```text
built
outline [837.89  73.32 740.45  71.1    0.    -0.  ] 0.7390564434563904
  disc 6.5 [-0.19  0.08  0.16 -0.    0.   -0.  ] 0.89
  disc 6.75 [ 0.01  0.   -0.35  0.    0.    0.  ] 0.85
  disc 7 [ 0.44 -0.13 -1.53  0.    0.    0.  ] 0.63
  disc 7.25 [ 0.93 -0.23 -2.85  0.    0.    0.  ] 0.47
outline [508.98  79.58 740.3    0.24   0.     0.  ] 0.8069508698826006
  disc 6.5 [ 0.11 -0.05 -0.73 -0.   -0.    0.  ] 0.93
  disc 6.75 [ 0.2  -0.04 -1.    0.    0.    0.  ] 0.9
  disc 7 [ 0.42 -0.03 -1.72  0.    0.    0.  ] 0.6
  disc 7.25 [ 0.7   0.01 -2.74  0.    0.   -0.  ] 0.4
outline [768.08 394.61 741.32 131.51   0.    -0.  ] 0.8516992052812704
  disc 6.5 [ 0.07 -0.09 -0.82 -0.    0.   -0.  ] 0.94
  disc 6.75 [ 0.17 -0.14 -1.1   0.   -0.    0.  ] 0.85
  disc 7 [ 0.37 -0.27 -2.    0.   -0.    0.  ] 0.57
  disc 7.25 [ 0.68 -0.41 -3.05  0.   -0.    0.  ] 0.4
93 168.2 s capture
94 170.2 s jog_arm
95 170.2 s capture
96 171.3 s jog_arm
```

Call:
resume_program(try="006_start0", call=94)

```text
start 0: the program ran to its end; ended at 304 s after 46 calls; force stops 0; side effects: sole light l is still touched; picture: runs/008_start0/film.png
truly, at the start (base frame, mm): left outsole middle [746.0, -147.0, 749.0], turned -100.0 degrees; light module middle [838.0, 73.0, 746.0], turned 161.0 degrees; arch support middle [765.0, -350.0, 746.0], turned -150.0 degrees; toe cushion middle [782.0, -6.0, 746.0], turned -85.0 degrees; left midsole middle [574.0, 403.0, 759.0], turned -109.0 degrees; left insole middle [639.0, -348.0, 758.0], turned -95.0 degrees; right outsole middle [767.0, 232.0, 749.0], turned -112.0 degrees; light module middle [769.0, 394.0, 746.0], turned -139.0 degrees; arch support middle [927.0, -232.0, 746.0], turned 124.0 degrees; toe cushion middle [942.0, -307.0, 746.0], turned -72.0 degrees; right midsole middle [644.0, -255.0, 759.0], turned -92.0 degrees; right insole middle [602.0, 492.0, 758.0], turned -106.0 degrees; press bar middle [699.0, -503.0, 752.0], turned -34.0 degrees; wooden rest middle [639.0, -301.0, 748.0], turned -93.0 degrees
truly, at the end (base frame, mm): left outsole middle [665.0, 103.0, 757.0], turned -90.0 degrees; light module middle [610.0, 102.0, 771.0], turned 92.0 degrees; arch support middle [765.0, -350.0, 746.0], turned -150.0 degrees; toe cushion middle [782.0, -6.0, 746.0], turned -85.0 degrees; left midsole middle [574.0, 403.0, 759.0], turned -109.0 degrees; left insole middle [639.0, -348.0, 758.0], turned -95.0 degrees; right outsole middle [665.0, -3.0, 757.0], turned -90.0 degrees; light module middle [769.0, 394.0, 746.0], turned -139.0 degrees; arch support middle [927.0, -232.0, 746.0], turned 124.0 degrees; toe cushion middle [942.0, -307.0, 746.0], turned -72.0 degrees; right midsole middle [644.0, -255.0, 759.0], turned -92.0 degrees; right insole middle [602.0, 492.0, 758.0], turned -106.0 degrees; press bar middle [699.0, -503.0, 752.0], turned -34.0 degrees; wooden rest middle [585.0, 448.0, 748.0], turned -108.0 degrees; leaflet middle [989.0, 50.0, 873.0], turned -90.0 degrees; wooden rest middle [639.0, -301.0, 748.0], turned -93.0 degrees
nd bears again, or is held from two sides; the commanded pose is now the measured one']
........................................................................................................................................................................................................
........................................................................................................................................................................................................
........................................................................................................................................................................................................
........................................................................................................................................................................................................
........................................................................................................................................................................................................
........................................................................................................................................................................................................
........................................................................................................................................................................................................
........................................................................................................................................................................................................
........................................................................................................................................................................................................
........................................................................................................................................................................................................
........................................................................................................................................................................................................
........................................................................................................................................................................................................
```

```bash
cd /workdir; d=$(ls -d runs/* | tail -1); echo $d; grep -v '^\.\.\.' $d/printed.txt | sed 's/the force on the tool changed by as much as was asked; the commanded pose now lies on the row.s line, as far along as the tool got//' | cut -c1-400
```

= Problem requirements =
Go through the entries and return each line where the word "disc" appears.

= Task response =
  disc 6.5 [-0.19  0.08  0.16 -0.    0.   -0.  ] 0.89
  disc 6.75 [ 0.01  0.   -0.35  0.    0.    0.  ] 0.85
  disc 7 [ 0.44 -0.13 -1.53  0.    0.    0.  ] 0.63
  disc 7.25 [ 0.93 -0.23 -2.85  0.    0.    0.  ] 0.47
  disc 6.5 [ 0.11 -0.05 -0.73 -0.   -0.    0.  ] 0.93
  disc 6.75 [ 0.2  -0.04 -1.    0.    0.    0.  ] 0.9
  disc 7 [ 0.42 -0.03 -1.72  0.    0.    0.  ] 0.6
  disc 7.25 [ 0.7   0.01 -2.74  0.    0.   -0.  ] 0.4
  disc 6.5 [ 0.07 -0.09 -0.82 -0.    0.   -0.  ] 0.94
  disc 6.75 [ 0.17 -0.14 -1.1   0.   -0.    0.  ] 0.85
  disc 7 [ 0.37 -0.27 -2.    0.   -0.    0.  ] 0.57
  disc 7.25 [ 0.68 -0.41 -3.05  0.   -0.    0.  ] 0.4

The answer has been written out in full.